I am extremely tickled that Dolly is standing on a stool in order to deliver this joke. I assume it’s a practical cartooning matter — if she were on the floor, she’d be cropped out by the circular border of the panel — but I’d like to imagine that she laboriously dragged the stool in in from the other room and climbed up on it so she could really get in her mother’s face with her latest nonsense, with Ma Keane refusing to make eye contact with her or acknowledge her in any way all the while.

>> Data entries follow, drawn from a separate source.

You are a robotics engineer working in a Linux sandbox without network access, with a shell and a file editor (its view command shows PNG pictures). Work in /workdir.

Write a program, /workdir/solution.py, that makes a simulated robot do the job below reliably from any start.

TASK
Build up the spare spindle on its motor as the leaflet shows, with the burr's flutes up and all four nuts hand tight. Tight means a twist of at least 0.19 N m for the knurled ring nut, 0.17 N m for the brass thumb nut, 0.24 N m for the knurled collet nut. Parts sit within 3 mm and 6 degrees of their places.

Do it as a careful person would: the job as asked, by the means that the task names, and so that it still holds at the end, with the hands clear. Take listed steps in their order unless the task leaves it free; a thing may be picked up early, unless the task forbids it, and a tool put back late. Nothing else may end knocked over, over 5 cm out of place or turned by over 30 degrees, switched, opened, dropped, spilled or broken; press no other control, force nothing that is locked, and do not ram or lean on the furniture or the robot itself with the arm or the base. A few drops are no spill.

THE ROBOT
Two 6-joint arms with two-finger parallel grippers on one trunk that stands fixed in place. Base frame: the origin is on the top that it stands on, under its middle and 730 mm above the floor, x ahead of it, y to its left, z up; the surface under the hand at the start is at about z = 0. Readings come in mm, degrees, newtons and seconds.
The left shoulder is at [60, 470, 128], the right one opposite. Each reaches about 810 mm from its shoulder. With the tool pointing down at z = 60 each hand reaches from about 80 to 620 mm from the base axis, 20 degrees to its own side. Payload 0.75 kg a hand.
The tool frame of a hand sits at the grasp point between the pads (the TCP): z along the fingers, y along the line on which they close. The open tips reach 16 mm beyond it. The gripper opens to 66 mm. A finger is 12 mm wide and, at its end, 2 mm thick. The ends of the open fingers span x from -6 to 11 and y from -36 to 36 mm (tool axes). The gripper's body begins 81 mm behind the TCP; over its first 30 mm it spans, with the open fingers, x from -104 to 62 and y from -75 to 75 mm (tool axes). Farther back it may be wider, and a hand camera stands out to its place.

Rex Morgan, M.D., 10/27/20

So it turns out the bad thing Sarah did was … that she gave her self a haircut, and not even in a comical or interesting way, and June was able to fix it without too much trouble, and even if she couldn’t, Sarah is like eight years old and does everything by Zoom right now, so who cares if her hair looks a little funny, you know? But that isn’t going to stop us from debriefing about it for days, and it won’t stop Rex — who, remember, is working in a COVID ward and the current strips are taking place in the initial wave of the pandemic so presumably he’s watching multiple people die daily despite his best medical efforts — from treating this as the biggest disappointment he’s encountered in his life to date. Rex says that he would’ve never thought to cut his own hair as a child, and it definitely tracks that he was boring as shit from the minute he was born.

Mark Trail, 10/27/20

Oh, huh, I see that Happy Trail Farms really is where various Mark clones are spawned using forbidden science, exactly as I predicted. Maybe we need to have a Crisis on Infinite Trails, with DoddTrail, ElrodTrail, and AllenTrail vanquished in combat, before RiveraTrail can thrive, to the extent that freelance writing in the clickbait era can be called “thriving.”

Barney Google and Snuffy Smith, 10/27/20

Ha ha, it’s funny because Hootin’ Holler is so impoverished and isolated that it cannot participate in the modern economy, which is built around the mass manufacturing of complex devices out of standardized and interchangeable components!